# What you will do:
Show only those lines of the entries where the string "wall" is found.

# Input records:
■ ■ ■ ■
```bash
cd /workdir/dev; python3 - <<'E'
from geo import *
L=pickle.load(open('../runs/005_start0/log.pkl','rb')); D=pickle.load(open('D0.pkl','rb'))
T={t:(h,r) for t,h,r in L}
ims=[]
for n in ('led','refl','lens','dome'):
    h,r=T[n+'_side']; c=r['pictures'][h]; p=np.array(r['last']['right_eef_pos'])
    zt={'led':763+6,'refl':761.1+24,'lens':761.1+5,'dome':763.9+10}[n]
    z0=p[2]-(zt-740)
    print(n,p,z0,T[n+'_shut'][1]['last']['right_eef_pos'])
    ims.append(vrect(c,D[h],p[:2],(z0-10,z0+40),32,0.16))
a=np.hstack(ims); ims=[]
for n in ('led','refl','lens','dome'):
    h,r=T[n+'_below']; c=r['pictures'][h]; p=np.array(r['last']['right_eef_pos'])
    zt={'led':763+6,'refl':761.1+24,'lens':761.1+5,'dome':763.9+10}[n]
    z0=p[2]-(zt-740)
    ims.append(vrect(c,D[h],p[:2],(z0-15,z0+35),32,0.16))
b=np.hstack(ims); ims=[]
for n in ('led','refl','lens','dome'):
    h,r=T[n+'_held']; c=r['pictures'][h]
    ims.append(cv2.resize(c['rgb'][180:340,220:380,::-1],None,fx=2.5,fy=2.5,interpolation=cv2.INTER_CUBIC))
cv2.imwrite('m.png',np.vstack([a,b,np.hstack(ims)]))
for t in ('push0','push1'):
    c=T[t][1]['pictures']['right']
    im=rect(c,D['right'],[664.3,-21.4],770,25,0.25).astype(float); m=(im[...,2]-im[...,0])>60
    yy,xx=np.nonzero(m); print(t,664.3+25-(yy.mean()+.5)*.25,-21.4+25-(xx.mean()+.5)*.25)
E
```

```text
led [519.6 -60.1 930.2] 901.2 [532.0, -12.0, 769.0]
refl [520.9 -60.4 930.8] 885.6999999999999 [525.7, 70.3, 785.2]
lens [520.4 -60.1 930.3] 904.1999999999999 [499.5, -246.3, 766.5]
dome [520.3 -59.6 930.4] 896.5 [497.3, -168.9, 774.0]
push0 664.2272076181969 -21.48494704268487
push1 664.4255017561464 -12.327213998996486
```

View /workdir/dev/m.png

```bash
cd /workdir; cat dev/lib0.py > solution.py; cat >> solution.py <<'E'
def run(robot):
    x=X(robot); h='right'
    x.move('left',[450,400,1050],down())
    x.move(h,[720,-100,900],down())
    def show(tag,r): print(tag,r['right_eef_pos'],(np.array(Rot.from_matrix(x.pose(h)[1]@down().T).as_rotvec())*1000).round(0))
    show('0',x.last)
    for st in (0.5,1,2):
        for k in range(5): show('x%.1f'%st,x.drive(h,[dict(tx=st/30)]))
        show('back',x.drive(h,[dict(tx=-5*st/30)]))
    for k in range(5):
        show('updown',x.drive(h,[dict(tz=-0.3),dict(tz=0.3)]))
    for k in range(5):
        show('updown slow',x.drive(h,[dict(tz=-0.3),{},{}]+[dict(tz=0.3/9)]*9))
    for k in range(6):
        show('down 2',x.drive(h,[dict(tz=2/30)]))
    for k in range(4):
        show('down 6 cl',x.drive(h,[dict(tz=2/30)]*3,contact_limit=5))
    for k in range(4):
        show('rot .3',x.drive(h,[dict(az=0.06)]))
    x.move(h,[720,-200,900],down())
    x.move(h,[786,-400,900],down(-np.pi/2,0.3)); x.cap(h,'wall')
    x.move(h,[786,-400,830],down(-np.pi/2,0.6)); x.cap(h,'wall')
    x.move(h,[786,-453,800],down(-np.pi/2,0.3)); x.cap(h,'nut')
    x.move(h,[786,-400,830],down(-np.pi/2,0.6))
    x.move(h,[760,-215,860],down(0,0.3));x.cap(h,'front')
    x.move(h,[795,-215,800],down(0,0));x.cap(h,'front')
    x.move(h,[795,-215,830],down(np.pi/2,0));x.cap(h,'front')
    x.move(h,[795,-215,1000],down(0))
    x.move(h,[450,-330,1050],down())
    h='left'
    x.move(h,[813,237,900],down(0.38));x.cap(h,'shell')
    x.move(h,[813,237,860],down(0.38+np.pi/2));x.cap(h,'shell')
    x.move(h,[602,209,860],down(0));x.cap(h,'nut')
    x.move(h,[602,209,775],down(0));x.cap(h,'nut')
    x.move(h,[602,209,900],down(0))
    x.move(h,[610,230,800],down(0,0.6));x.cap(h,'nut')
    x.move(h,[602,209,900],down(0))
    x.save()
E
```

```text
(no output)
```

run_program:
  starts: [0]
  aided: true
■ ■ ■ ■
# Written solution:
    x.move(h,[786,-400,900],down(-np.pi/2,0.3)); x.cap(h,'wall')
    x.move(h,[786,-400,830],down(-np.pi/2,0.6)); x.cap(h,'wall')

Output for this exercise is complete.